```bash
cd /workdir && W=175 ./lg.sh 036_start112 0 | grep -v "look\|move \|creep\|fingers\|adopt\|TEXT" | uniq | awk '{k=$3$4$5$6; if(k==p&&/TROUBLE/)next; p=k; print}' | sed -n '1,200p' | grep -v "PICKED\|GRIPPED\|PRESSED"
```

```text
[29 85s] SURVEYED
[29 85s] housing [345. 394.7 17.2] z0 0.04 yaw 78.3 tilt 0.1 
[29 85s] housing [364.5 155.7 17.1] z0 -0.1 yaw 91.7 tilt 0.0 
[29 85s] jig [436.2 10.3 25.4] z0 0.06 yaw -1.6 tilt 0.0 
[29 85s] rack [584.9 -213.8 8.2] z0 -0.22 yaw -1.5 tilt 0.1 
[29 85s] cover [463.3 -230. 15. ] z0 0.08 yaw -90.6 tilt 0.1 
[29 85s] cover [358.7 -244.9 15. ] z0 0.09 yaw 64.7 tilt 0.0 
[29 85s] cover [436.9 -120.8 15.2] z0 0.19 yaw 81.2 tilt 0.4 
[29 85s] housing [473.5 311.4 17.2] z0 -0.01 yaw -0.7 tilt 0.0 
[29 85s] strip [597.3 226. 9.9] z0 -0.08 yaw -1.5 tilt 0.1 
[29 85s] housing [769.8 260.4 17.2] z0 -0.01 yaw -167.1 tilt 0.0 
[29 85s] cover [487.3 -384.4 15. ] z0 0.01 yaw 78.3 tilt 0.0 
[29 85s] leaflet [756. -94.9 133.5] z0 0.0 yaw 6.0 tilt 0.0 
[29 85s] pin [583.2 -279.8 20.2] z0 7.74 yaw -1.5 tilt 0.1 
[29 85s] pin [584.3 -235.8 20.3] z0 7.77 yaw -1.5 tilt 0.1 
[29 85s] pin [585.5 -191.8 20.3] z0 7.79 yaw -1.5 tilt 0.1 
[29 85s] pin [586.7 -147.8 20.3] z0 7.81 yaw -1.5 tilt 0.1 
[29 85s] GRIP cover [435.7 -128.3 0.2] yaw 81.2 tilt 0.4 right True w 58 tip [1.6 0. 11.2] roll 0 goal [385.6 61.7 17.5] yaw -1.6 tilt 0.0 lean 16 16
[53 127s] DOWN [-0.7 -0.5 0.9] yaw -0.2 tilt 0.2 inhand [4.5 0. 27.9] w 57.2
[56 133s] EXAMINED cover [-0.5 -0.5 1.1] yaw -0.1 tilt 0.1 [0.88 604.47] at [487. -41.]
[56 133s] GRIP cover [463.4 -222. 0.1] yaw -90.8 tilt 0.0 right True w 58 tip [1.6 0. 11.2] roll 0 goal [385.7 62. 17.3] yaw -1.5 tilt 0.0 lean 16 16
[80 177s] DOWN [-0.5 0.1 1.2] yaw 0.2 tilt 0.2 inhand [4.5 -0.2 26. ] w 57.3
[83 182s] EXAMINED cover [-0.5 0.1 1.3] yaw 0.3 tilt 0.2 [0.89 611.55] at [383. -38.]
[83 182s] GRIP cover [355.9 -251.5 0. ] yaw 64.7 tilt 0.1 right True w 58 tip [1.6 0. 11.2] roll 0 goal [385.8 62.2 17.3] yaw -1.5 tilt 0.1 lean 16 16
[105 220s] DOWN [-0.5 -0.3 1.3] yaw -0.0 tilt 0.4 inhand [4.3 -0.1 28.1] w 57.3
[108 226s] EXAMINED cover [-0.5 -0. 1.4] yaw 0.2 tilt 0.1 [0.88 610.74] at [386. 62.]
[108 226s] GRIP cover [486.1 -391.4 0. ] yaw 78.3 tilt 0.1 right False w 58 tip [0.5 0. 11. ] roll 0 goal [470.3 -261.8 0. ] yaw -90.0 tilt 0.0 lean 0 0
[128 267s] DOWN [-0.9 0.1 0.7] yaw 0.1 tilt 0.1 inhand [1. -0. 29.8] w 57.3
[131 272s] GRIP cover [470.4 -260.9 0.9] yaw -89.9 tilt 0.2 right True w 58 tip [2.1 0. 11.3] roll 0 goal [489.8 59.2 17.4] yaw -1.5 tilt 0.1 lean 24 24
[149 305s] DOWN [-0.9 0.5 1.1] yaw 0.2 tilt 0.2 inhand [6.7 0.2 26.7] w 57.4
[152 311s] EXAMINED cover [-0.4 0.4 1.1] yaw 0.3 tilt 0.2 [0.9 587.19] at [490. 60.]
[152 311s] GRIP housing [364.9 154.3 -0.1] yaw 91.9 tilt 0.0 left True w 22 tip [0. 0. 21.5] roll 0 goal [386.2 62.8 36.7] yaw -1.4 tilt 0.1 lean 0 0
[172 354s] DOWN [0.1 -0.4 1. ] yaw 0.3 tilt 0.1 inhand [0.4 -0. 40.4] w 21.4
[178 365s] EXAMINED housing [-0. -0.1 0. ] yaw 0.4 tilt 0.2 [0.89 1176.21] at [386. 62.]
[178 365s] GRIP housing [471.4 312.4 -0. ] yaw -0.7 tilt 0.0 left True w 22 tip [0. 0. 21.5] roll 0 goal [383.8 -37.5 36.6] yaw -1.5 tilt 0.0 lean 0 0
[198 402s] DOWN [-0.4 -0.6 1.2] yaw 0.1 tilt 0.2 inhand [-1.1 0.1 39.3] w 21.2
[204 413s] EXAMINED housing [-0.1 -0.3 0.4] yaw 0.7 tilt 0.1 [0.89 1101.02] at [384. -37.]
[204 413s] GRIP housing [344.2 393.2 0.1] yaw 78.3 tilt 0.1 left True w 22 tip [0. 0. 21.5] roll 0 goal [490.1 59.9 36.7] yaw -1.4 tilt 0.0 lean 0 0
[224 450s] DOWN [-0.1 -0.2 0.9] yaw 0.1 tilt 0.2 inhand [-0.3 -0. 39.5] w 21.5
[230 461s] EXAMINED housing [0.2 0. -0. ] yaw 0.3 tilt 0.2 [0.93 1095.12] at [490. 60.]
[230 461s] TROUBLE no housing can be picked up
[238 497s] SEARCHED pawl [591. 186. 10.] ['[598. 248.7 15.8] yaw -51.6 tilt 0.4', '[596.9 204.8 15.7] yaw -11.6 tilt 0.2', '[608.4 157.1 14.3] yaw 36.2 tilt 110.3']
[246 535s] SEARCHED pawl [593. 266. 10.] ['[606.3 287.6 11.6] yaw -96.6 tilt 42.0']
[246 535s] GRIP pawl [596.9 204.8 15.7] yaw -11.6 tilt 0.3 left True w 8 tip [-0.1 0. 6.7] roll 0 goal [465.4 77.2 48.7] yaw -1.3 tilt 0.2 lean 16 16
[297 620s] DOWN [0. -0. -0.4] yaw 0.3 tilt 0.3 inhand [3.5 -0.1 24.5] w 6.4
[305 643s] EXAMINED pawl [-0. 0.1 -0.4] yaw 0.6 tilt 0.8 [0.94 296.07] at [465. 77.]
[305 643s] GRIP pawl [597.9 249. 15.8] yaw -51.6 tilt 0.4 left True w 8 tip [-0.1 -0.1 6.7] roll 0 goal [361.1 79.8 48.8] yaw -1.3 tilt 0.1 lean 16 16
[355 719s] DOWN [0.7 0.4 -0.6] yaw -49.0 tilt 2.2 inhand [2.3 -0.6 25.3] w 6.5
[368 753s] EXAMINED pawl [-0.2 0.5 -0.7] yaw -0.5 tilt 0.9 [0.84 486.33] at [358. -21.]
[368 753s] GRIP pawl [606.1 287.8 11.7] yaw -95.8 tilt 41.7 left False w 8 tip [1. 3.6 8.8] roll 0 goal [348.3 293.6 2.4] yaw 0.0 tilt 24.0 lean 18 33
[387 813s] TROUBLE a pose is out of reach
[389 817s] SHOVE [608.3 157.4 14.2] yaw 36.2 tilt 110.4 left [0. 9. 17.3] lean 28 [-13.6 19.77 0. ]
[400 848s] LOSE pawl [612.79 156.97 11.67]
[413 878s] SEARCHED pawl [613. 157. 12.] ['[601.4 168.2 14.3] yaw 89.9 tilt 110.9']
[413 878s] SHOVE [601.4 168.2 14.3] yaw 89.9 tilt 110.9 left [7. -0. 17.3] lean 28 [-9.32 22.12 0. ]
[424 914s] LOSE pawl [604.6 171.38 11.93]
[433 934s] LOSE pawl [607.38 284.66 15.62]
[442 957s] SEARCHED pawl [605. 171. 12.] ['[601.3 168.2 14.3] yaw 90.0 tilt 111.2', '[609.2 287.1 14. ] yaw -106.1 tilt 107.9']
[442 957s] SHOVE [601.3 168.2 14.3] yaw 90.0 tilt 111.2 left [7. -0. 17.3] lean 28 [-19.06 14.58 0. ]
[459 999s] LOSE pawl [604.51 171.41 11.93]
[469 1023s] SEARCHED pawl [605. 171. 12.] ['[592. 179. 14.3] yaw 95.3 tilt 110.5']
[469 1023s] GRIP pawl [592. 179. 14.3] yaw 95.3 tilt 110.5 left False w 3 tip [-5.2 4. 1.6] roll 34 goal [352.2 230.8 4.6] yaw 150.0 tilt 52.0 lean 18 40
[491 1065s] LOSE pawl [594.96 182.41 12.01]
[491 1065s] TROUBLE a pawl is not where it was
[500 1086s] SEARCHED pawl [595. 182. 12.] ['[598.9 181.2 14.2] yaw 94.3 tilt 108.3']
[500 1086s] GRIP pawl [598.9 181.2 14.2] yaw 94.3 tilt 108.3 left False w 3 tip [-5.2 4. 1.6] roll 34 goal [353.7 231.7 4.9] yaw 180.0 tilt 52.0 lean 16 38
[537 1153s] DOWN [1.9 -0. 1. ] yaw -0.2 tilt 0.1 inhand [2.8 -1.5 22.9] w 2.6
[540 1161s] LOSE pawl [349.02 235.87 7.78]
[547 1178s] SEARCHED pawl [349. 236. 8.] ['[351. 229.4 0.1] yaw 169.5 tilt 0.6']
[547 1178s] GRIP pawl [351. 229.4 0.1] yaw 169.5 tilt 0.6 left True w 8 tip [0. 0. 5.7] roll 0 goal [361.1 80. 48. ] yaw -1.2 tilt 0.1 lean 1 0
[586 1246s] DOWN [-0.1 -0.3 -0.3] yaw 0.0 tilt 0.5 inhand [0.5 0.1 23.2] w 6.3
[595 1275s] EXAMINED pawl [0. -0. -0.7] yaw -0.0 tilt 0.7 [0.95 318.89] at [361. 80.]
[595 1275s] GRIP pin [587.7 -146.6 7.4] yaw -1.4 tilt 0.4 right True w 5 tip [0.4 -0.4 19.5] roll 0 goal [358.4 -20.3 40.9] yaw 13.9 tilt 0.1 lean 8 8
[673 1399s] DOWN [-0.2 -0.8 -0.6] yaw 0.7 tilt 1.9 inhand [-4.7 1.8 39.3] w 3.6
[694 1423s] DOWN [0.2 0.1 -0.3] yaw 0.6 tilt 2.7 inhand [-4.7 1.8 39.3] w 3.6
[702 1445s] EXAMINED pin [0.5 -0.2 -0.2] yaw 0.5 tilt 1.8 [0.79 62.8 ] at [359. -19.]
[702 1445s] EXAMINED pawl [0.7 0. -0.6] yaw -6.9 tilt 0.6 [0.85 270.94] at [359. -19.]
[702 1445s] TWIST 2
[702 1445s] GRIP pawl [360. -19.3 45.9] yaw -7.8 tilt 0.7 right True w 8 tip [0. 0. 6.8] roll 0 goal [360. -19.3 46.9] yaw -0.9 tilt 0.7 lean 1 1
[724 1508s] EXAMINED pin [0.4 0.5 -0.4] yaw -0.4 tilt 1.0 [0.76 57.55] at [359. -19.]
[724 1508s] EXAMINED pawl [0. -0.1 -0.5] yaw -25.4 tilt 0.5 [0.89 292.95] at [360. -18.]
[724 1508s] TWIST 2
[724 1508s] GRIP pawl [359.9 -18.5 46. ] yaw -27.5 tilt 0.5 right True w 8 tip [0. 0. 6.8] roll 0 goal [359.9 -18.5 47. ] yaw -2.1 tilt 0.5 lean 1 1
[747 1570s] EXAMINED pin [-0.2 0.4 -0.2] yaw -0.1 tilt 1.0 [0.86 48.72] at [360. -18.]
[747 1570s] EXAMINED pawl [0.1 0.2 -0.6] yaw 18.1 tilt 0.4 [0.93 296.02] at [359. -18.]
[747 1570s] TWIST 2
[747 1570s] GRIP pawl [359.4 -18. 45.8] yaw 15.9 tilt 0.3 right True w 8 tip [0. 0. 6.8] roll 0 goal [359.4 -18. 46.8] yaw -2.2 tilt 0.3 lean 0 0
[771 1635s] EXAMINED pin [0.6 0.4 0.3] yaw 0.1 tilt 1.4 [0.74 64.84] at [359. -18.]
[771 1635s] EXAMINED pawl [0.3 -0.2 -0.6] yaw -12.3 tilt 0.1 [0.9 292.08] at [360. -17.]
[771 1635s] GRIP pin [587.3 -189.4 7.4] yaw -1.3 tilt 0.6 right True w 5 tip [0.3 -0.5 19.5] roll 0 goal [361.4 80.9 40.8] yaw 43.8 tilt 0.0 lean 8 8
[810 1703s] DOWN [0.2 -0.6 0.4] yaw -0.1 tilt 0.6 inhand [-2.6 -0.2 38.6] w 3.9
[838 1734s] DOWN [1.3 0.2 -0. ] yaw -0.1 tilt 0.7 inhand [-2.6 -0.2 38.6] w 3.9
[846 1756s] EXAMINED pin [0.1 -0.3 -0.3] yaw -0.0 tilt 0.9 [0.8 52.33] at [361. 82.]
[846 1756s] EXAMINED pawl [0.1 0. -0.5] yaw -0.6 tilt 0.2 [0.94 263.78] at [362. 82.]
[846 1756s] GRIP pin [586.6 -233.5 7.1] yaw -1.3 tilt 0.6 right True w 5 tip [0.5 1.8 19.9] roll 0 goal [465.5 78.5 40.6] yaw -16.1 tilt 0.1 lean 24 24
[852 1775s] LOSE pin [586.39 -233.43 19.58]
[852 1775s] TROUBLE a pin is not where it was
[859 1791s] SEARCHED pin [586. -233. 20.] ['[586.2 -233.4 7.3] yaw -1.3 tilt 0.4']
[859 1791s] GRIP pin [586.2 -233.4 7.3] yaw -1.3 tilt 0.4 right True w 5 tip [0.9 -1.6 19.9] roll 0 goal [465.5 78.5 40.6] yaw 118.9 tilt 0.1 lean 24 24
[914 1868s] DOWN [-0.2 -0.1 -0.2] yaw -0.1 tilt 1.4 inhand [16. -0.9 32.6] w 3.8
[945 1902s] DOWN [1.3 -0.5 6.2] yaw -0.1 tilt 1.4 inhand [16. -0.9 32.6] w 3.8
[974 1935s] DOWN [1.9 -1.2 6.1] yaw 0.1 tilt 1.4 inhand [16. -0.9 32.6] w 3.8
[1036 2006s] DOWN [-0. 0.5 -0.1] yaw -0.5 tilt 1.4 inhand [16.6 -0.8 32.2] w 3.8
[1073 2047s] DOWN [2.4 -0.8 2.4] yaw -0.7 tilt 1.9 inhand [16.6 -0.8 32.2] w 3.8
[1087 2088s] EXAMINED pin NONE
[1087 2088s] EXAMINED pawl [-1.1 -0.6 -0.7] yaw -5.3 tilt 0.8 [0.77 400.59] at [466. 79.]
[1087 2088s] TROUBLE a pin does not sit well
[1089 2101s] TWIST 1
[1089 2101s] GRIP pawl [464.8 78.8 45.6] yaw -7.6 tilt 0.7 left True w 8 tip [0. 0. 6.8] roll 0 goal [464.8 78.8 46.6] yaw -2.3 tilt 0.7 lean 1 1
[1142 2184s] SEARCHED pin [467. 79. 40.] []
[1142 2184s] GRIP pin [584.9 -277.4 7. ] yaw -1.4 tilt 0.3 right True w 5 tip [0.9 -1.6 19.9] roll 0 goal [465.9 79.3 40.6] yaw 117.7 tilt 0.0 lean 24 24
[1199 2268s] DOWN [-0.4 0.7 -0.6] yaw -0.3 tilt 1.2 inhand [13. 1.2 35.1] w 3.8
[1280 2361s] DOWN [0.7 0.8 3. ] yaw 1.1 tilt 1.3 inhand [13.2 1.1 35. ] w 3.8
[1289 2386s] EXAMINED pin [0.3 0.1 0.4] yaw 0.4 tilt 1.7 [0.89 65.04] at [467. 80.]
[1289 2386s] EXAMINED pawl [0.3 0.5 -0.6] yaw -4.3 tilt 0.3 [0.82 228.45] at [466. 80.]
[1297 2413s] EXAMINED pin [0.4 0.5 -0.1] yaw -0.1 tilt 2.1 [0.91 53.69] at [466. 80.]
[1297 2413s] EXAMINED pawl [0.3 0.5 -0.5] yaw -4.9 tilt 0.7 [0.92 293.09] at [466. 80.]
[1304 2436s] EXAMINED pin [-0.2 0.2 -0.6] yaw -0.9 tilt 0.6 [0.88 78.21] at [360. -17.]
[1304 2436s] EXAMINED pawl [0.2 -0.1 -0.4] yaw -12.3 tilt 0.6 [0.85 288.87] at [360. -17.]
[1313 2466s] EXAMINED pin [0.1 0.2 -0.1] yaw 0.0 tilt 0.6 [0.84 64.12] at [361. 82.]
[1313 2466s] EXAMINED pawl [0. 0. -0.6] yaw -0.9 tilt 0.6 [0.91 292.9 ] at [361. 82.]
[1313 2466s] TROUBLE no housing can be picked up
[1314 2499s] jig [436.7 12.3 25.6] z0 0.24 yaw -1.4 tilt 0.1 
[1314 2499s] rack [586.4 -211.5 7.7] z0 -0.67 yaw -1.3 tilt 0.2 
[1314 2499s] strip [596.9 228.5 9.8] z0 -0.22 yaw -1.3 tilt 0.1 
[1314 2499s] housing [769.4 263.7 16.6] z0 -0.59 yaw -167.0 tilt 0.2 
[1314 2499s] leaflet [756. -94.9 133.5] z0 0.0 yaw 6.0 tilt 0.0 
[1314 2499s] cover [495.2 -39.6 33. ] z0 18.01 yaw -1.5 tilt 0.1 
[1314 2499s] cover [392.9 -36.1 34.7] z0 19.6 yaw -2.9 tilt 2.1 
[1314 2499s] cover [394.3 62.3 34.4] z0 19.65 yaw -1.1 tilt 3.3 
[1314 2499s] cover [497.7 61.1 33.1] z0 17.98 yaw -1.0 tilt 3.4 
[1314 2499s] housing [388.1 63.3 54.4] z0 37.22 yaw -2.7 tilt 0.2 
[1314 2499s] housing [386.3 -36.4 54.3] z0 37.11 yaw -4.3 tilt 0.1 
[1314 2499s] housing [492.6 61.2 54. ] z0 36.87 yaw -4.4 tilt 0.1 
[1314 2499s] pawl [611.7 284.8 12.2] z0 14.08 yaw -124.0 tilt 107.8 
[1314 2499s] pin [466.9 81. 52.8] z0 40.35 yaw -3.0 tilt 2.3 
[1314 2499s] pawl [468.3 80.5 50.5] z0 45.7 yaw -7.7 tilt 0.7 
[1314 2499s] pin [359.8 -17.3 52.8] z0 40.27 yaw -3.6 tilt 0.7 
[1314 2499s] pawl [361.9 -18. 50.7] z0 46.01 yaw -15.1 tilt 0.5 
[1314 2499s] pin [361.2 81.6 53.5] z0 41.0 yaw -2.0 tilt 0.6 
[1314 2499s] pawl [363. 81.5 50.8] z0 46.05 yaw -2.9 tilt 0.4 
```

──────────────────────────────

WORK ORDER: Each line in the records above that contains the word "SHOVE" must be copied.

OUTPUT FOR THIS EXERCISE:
[389 817s] SHOVE [608.3 157.4 14.2] yaw 36.2 tilt 110.4 left [0. 9. 17.3] lean 28 [-13.6 19.77 0. ]
[413 878s] SHOVE [601.4 168.2 14.3] yaw 89.9 tilt 110.9 left [7. -0. 17.3] lean 28 [-9.32 22.12 0. ]
[442 957s] SHOVE [601.3 168.2 14.3] yaw 90.0 tilt 111.2 left [7. -0. 17.3] lean 28 [-19.06 14.58 0. ]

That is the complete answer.